Я пробыл в госпитале три недели, когда мне сообщили новость: меня выписывали. Санитар сказал, что уже подписан приказ о моем отпуске.
— Мне почему-то думается, — сказал он, — что дома ты поправишься быстрее, чем здесь.
Я ответил лишь, что мне тоже так кажется, хотя готов был броситься ему на шею. В результате мне выдали десятидневный пропуск (отпуск был короче, чем первый), вступавший в силу, как только будет поставлена печать. Я сразу же подумал о Берлине и Пауле. Добьюсь разрешения, чтобы она поехала со мною во Францию. А если не получится, останусь с ней в Берлине.
Хоть силы мои не вполне восстановились, я едва не прыгал от радости. С невероятной быстротой упаковал вещи и с широкой улыбкой вышел из госпиталя. Друзьям я написал записку, прося прощения, что не зашел перед отъездом. Я знал, что они не обидятся.
Начищенные до блеска сапоги оставляли отпечатки на снегу. Я шел к станции. Радость настолько переполняла меня, что я даже заговорил со встреченным по дороге русским. Гимнастерка и форма были выстираны и выглажены. Я чувствовал себя новым человеком и позабыл про свои прежние страдания. К Германии и лично к фюреру я испытывал огромную признательность: они заставили меня по-новому оценить чистую постель, крышу над головой и друзей, которые заботятся о тебе.
На меня накатило счастье. Мне даже стало стыдно за свой страх и отчаяние. Я вспомнил прошлое, когда еще жил во Франции, и случаи, когда жизнь казалась мне пыткой.
Теперь-то уж меня ничто не печалит! Только если Паула скажет, что я ей неинтересен.
Я излечился от своих страхов. Когда бой становился особенно опасным, я просил у Всевышнего прощения за то, что у меня возникают в голове дикие мысли, но был готов заплатить и за это, лишь бы остаться в живых.
Война превратила меня в бесчувственное животное. До восемнадцати мне оставалось еще три месяца. А чувствовал я себя уже тридцатипятилетним.

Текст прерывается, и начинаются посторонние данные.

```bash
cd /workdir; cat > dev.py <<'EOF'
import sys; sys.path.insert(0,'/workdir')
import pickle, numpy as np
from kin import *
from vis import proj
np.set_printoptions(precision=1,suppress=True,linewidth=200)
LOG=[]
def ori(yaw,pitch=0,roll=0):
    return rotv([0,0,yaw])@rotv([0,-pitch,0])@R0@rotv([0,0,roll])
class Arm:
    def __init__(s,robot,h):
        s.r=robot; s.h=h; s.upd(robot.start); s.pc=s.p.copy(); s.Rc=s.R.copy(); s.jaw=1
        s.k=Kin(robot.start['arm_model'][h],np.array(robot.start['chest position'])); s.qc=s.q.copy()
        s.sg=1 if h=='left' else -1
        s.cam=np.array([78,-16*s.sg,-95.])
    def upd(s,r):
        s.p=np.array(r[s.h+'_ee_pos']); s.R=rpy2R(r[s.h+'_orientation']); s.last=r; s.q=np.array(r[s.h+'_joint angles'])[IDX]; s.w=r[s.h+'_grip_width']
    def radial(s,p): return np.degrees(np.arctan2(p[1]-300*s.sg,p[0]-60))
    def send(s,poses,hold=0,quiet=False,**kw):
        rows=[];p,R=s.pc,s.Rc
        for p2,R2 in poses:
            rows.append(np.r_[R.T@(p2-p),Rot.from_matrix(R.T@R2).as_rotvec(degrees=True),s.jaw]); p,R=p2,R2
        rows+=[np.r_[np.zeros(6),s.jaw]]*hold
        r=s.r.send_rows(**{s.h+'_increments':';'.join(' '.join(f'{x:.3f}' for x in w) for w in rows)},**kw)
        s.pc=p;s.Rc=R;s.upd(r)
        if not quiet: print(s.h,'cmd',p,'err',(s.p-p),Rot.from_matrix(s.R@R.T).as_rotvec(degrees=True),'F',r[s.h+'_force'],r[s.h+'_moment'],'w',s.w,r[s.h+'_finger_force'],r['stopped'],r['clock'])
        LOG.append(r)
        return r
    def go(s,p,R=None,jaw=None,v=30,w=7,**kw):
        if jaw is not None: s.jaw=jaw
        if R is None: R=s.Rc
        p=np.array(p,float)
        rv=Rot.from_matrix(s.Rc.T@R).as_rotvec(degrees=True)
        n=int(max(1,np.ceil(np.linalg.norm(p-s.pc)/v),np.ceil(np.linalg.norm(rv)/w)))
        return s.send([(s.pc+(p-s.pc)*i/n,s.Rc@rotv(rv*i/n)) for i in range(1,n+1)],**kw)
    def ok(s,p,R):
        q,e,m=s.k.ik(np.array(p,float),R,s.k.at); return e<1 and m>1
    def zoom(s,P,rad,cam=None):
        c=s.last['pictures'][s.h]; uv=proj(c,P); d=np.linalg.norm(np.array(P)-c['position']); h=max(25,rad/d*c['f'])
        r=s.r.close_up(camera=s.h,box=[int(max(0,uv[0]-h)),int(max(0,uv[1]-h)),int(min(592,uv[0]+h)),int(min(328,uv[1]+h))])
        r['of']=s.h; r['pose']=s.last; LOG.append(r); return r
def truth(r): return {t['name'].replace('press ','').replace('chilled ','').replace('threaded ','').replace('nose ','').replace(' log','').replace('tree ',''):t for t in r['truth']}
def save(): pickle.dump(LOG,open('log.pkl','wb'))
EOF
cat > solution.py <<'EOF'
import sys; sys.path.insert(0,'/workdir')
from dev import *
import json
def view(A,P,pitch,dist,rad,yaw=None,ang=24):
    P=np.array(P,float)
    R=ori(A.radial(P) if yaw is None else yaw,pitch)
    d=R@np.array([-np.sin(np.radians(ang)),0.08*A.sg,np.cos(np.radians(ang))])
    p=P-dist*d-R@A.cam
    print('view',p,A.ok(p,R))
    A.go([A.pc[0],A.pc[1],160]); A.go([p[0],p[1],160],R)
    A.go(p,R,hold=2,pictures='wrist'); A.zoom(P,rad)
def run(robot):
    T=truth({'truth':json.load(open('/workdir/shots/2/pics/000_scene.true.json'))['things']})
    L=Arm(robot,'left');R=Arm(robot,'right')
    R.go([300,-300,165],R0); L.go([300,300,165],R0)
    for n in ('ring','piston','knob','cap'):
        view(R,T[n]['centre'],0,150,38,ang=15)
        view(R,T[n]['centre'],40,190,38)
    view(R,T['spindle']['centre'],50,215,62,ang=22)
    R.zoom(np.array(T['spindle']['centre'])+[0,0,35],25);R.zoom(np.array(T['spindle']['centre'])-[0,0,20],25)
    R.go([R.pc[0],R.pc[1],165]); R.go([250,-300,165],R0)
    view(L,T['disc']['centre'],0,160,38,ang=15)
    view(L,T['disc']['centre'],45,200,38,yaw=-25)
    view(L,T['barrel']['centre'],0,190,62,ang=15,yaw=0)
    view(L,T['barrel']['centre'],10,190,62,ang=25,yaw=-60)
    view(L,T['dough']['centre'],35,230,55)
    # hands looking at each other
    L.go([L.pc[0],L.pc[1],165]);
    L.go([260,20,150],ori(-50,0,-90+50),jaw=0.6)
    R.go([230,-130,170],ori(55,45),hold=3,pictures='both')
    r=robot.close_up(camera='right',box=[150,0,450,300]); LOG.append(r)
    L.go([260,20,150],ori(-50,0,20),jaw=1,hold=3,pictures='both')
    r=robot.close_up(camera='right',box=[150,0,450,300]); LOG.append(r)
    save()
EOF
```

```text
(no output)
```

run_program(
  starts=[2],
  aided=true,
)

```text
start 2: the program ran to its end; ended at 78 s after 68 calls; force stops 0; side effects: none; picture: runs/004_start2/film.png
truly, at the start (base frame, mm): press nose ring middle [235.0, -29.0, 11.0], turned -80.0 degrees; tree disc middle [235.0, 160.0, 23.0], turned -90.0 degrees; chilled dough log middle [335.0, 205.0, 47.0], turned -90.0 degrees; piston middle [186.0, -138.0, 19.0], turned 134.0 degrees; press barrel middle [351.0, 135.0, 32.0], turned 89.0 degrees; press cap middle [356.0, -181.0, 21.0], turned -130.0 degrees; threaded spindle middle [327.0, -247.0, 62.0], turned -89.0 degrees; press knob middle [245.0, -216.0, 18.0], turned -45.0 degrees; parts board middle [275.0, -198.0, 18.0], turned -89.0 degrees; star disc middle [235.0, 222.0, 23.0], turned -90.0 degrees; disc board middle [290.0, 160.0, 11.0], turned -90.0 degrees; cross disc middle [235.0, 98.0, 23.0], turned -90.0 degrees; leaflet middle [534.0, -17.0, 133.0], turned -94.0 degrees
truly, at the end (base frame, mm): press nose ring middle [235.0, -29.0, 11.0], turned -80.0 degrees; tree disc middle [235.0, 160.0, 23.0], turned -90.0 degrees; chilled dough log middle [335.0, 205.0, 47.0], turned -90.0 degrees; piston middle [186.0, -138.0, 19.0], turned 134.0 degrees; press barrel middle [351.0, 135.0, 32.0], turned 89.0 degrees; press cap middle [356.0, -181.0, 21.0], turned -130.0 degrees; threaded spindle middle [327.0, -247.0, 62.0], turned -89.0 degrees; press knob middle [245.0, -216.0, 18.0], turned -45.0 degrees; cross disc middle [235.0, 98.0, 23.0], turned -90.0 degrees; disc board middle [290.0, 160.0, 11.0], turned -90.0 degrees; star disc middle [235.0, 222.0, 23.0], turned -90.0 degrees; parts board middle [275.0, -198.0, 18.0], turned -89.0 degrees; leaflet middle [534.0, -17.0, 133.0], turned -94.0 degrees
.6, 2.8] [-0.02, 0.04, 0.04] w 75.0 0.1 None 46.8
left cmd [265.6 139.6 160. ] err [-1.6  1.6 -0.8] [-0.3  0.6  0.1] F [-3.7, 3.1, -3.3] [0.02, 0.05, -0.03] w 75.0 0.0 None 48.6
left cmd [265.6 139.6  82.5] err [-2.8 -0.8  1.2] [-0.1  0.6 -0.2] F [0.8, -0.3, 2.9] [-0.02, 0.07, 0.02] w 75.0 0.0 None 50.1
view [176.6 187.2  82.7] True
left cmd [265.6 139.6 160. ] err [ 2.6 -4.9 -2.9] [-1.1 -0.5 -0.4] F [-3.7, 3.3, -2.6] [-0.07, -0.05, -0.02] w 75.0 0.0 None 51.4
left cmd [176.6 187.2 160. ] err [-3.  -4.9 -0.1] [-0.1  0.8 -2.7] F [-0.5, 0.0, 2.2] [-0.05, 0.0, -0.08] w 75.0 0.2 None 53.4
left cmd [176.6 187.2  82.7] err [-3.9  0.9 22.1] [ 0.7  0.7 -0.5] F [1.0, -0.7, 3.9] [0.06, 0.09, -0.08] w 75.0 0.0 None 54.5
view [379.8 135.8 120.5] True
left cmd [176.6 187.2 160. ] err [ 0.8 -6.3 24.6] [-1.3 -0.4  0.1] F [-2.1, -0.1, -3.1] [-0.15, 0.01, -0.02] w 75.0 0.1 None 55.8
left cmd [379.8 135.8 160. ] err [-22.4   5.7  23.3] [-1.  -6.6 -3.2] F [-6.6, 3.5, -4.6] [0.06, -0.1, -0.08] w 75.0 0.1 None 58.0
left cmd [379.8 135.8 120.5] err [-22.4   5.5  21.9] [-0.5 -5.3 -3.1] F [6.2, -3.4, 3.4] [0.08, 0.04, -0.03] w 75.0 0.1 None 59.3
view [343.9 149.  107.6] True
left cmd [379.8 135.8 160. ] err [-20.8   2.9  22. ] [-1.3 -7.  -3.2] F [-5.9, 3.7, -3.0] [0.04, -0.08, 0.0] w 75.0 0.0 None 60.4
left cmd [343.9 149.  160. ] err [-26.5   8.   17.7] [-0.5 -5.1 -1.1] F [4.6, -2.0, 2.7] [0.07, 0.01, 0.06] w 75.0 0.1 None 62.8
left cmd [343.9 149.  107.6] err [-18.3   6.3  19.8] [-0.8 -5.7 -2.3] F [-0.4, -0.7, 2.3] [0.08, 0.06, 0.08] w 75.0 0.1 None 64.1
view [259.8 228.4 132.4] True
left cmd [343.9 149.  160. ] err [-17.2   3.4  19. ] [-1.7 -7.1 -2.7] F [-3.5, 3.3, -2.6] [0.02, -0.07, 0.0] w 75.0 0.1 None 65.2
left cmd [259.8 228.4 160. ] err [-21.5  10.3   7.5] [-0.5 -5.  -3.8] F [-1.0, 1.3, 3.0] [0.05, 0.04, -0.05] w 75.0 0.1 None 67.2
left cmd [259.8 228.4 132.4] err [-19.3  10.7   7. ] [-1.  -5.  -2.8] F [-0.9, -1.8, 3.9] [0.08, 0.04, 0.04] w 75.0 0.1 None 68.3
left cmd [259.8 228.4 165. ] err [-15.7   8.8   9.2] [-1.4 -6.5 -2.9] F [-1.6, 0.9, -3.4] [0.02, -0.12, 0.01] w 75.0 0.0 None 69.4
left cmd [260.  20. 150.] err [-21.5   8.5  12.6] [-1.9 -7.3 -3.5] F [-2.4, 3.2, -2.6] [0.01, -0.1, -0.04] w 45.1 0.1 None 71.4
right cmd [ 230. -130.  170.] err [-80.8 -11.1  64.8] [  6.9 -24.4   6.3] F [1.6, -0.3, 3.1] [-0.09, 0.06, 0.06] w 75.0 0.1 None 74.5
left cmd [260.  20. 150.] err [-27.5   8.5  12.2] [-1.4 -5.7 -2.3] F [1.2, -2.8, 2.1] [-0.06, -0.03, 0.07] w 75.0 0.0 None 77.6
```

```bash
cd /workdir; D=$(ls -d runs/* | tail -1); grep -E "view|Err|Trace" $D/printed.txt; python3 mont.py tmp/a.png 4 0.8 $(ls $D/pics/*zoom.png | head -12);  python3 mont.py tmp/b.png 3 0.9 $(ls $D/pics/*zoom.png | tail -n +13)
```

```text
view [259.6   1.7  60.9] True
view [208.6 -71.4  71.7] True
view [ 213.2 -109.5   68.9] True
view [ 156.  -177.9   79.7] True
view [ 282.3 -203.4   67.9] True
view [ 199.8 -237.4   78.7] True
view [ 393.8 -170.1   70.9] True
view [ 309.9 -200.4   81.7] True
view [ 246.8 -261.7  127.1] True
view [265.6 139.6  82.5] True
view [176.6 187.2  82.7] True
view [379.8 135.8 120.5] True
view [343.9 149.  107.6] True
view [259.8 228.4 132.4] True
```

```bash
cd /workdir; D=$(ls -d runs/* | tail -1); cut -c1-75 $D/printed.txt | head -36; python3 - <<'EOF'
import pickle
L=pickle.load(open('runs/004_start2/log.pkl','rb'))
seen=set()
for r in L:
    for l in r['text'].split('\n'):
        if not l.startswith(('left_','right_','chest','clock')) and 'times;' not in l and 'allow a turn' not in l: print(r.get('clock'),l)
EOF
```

Ко мне вернулись многие радости жизни. Но не осталось ничего более важного, как желание во что бы то ни стало остаться в живых. Я с ужасом думаю: как монотонно течет жизнь в мирное время. Во время войны каждый стремится к наступлению мира. Но нельзя же в мирное время желать того, чтобы началась война!
Железнодорожная станция располагалась на краю тупика. Перед лужайкой, заменявшей перрон, шли три широкие русские колеи, переходившие за станцией в две. Третья колея через пятьсот метров прекращалась, непонятно почему. Снег заглушал любые звуки. Повсюду валялись разбитые вагоны и пустые ящики. Рядом с главным зданием полустанка скопилась целая гора ящиков с надписью «WH». У горевшей печки сидело несколько русских железнодорожных рабочих. Не было видно, чтобы в какую-то сторону шел поезд. Только старый станционный паровоз, который служил не меньше ста лет, дымил в отдалении. Не помню, как называлось это место. Может, названия-то и вообще не было, а может, табличку сняли и забросили подальше, чтобы мы, европейцы, не наткнулись на эти буквы, которые все равно не можем разобрать. Приход поезда казался столь же далеким событием, как наступление весны.